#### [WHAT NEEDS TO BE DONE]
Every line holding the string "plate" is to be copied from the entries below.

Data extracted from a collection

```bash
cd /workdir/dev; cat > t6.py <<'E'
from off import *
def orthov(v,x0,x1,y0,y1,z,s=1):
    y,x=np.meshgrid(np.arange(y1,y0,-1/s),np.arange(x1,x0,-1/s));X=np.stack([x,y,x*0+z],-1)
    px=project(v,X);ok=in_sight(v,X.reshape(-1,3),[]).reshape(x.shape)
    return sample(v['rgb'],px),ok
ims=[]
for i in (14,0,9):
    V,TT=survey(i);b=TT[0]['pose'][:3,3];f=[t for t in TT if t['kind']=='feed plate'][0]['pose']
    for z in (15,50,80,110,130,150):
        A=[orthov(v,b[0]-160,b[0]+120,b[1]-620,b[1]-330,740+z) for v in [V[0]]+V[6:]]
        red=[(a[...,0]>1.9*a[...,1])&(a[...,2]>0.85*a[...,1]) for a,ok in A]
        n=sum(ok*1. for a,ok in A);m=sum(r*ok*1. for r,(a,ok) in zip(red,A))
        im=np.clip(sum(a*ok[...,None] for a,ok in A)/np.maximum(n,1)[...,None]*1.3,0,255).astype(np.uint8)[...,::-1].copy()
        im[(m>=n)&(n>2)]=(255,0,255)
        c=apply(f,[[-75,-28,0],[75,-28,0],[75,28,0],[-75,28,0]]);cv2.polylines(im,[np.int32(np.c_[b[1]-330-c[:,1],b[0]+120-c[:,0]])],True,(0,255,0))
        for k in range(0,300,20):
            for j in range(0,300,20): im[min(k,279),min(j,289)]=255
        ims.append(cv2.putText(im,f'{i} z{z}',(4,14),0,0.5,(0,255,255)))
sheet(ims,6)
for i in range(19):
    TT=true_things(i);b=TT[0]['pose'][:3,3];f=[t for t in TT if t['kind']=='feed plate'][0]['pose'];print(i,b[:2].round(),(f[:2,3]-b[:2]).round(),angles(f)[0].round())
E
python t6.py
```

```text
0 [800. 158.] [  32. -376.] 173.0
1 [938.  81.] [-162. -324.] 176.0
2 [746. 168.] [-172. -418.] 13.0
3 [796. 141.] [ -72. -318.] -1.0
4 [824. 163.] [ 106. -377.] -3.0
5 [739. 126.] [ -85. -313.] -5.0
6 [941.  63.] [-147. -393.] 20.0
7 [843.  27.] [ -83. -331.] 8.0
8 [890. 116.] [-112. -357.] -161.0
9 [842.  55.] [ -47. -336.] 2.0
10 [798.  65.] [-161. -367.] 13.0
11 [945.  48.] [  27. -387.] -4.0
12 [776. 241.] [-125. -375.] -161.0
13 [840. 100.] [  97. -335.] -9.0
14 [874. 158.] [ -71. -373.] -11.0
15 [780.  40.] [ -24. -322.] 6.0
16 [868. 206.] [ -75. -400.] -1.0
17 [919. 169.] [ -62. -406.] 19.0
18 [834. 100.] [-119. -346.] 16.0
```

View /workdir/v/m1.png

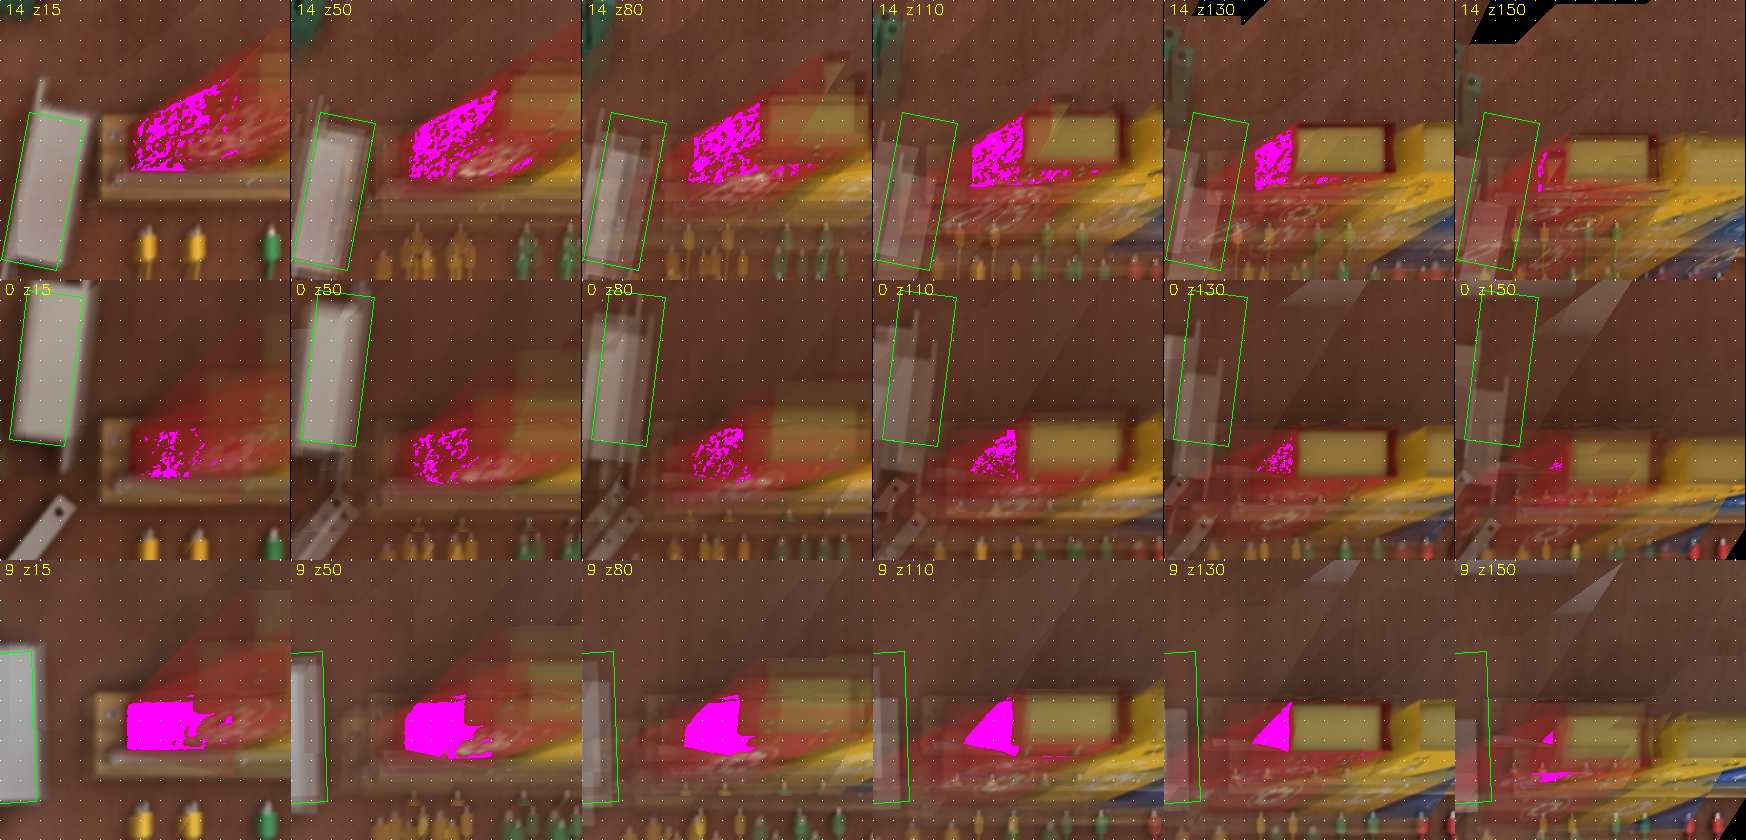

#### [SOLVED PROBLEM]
    V,TT=survey(i);b=TT[0]['pose'][:3,3];f=[t for t in TT if t['kind']=='feed plate'][0]['pose']
    TT=true_things(i);b=TT[0]['pose'][:3,3];f=[t for t in TT if t['kind']=='feed plate'][0]['pose'];print(i,b[:2].round(),(f[:2,3]-b[:2]).round(),angles(f)[0].round())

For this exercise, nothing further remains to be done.